A horror born from neglect, cruelty, and indifference.
"On some level," Gideon sighed,
"North America really does need reproductive choice."
But the psychiatric hospital incident troubled him.
Two guards. One nun.
And they simply forgot her?
Unless they were complete idiots, something else had happened.
Yet Freddy's dream showed no answers.
Above the panels floated three overlapping vertical layers.
"Multiple dream strata," Gideon murmured.
If a single dream was a three-dimensional world, then he was now seeing in higher dimensions—freely browsing every dream Freddy had ever constructed.
He realized he might have gained a higher authority—
Likely because Freddy's fear-based power had weakened.
"So that's it."
At the top layer was a school classroom—Gideon, Gale, and the others nodding off.

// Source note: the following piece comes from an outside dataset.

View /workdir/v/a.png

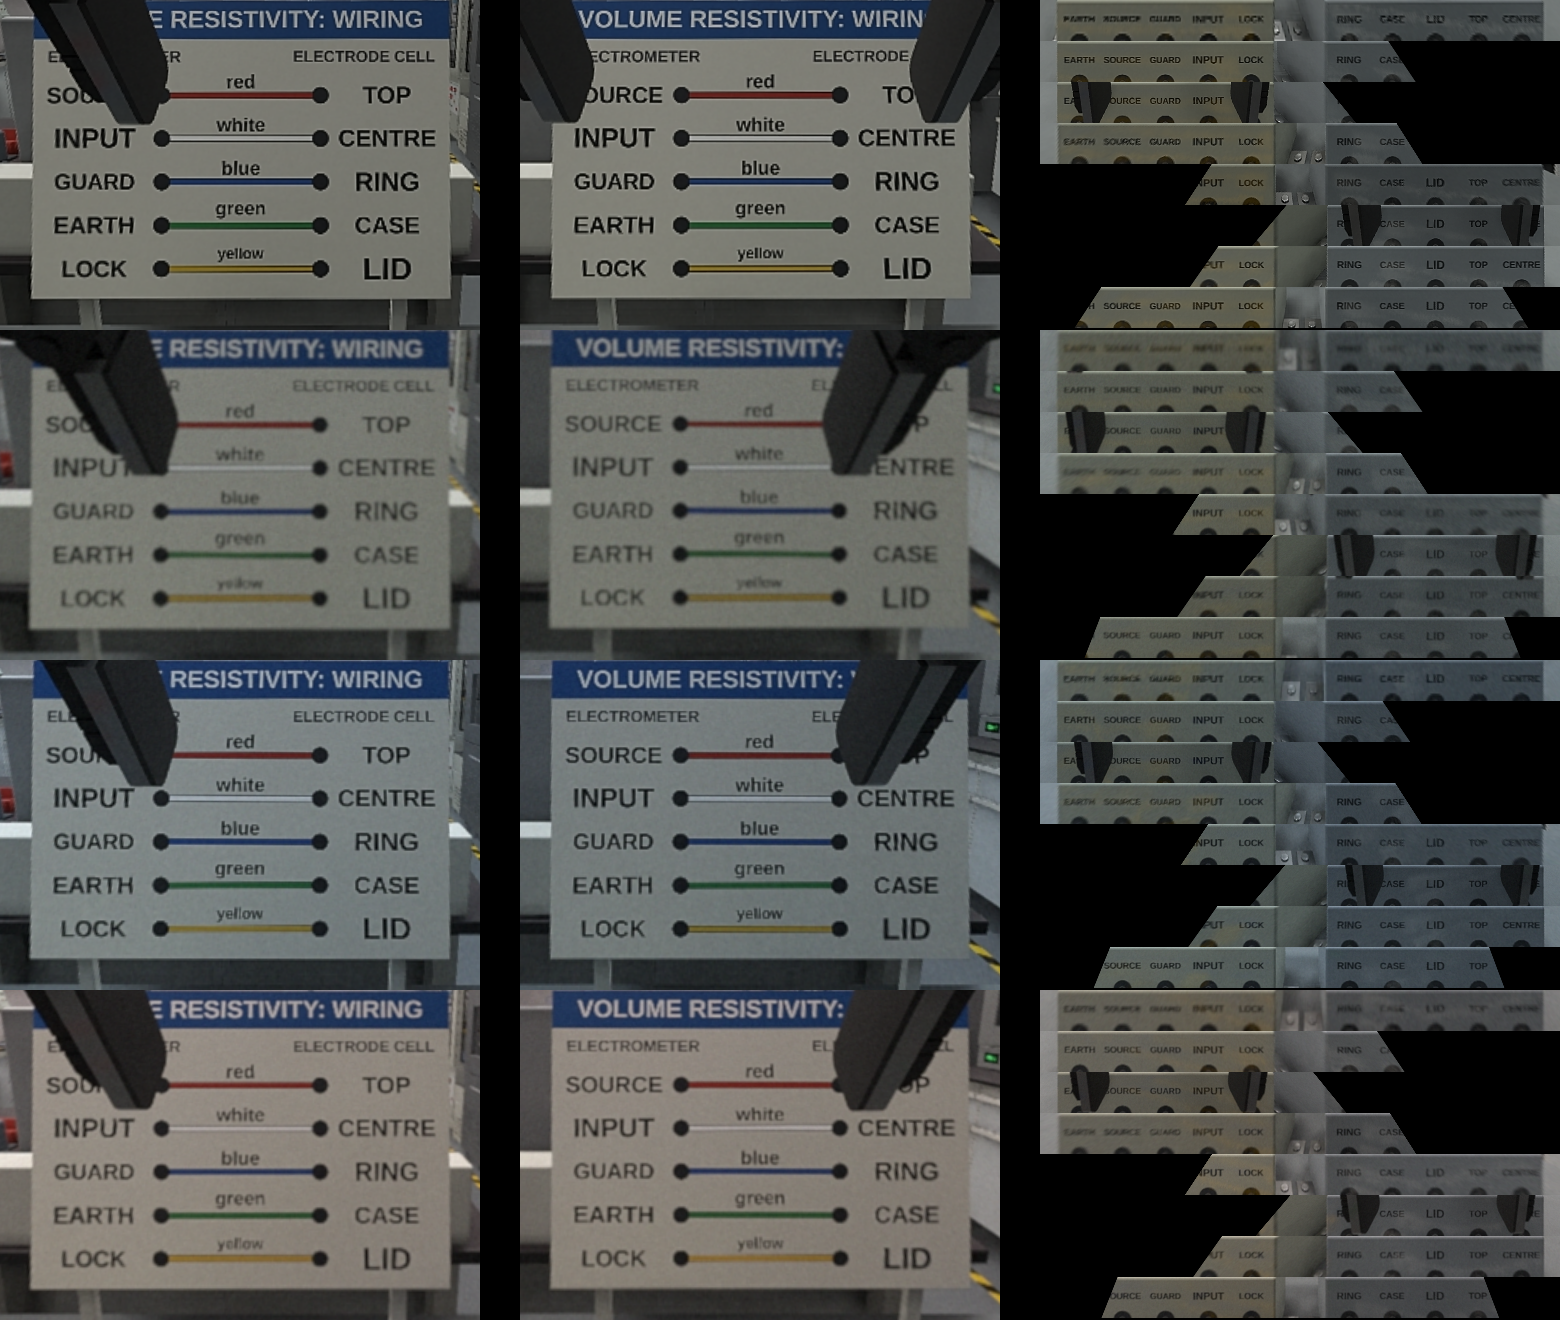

The hunting ground Freddy had built for them.
Below it: the town—already beginning to blur, on the verge of collapse.
And at the bottom—
A boiler room.
There he saw a familiar figure.
Mark.
Bruised. Terrified. Running for his life.
Gideon focused.
Behind Mark—
Another Freddy.
But this one was wrapped in almost tangible evil.
Compared to it, the Freddy before Gideon looked like a fresh graduate.
"So this is the real body," Gideon realized.
"Don't think you—" Freddy started.
"That's enough," Gideon cut him off coldly.
No more time to waste.
He raised a crucifix and walked forward.
"No—no! You can't kill me!"
Fear finally appeared on Freddy's face.
Its body shrank visibly, aging in seconds.
"I—I am the lord of dreams! You can't control my—"
The crucifix flashed.
"Wait! We can negotiate!"
Freddy collapsed, barely standing.
Then—
A sharp whistling sound.
"You… how dare you… attack an old man…"
Freddy stared down at the crucifix embedded in its chest.
Moments later, it dissolved into a pool of corrosive foam.